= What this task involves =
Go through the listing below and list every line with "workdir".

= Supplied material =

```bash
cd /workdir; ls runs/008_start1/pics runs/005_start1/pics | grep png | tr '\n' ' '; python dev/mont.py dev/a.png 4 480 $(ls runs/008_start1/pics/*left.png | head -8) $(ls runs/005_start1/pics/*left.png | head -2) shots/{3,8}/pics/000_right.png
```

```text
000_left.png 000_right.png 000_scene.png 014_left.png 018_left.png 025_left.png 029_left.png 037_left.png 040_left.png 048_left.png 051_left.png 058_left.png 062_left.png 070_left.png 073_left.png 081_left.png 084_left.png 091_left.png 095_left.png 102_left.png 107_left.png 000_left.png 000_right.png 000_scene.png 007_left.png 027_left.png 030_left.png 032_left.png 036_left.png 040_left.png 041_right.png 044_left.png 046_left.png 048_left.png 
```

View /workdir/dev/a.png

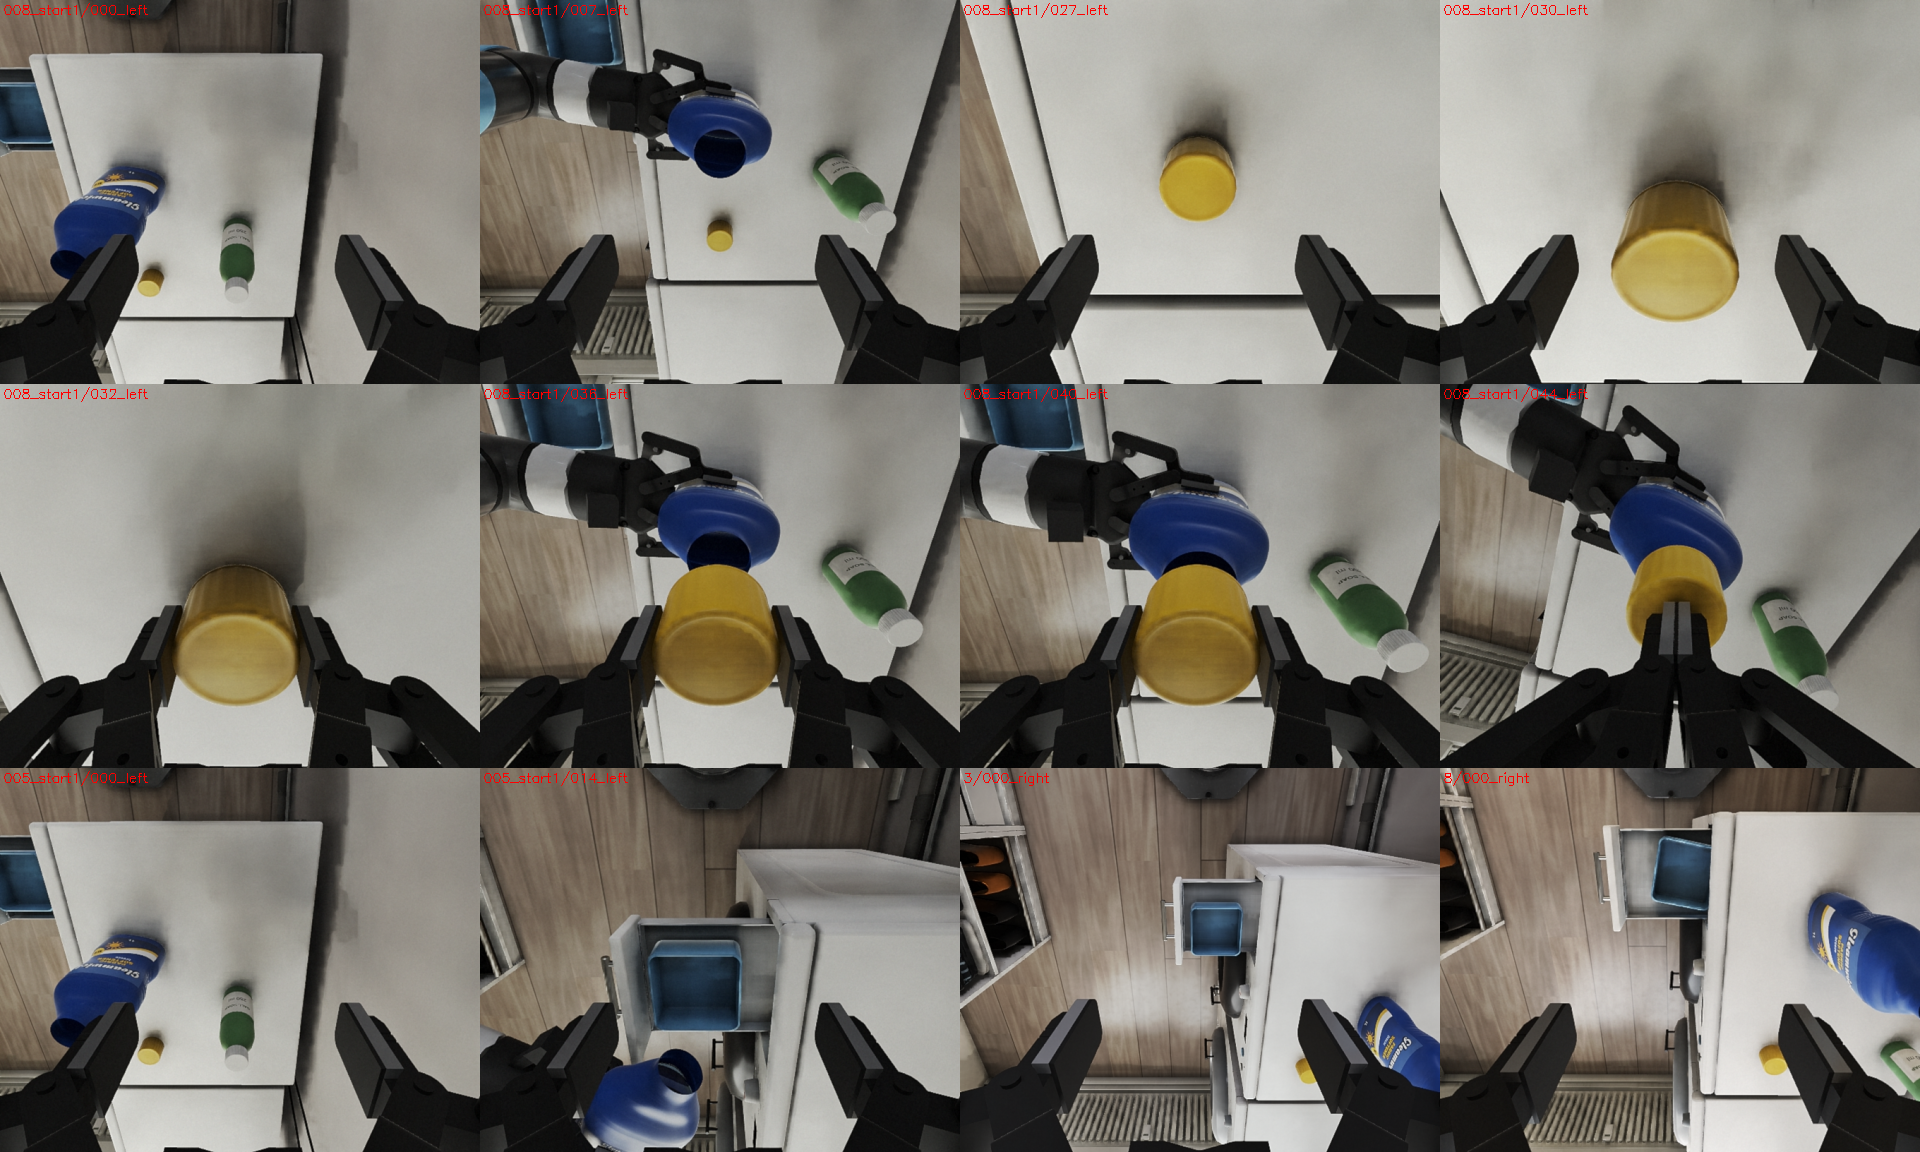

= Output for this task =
cd /workdir; ls runs/008_start1/pics runs/005_start1/pics | grep png | tr '\n' ' '; python dev/mont.py dev/a.png 4 480 $(ls runs/008_start1/pics/*left.png | head -8) $(ls runs/005_start1/pics/*left.png | head -2) shots/{3,8}/pics/000_right.png
View /workdir/dev/a.png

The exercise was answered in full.